Effets sur la descendance
Le risque de malformations congénitales chez les nouveau-nés de mères traitées par des antiépileptiques pendant la grossesse est d’environ 2 à 6 %, contre 1 à 2 % pour la population générale. Le risque varie en fonction du type de médicament, de la dose et du nombre de médicaments administrés (les risques sont plus élevés en cas de polythérapie qu’en cas de monothérapie).10
Le valproate est associé au risque le plus élevé : dans une étude récente, le taux de malformations chez les nouveau-nés exposés au valproate pendant la gestation était de 5,6 % avec des doses maternelles ˂700 mg/jour, de 10,4 % avec des doses comprises entre 700 et 1 500 mg/jour et de 24,2 % avec des doses ≥1 500 mg/jour11. L’exposition prénatale à de fortes doses de valproate augmente également le risque de déficits cognitifs postnatals.12
La meilleure stratégie pour minimiser ces effets indésirables consiste à optimiser le traitement antiépileptique avant la grossesse.

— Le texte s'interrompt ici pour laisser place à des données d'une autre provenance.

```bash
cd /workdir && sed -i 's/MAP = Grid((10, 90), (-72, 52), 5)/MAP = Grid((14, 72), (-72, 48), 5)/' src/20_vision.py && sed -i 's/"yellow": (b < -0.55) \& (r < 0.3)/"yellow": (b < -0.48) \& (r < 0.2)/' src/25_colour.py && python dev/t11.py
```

Des modifications drastiques du traitement pendant la grossesse ne sont pas indiquées et pourraient entraîner des risques sérieux tant pour la mère que pour le fœtus.10
Marques conclusives
La liste des effets indésirables discutés dans les sections précédentes n’est pas exhaustive et des informations plus détaillées peuvent être trouvées dans des revues récentes2,6,10 et dans les fiches techniques de chaque médicament. L’objectif du traitement antiépileptique est d’obtenir un contrôle complet des crises en l’absence d’effets indésirables ayant un impact négatif sur la qualité de vie. Il existe actuellement plus de 25 médicaments sur le marché pour le traitement de l’épilepsie, dont beaucoup ont une efficacité similaire mais diffèrent par leur profil de tolérance.13 Le traitement optimal consiste à adapter le choix du médicament et sa posologie aux caractéristiques de chaque patient. L’évaluation régulière et minutieuse de la réponse clinique, la surveillance des taux plasmatiques de médicaments, le cas échéant, et l’utilisation d’instruments standardisés pour identifier les effets indésirables sont des éléments importants d’une approche rationnelle de l’identification précoce de la toxicité des médicaments et de la mise en œuvre d’interventions correctives appropriées.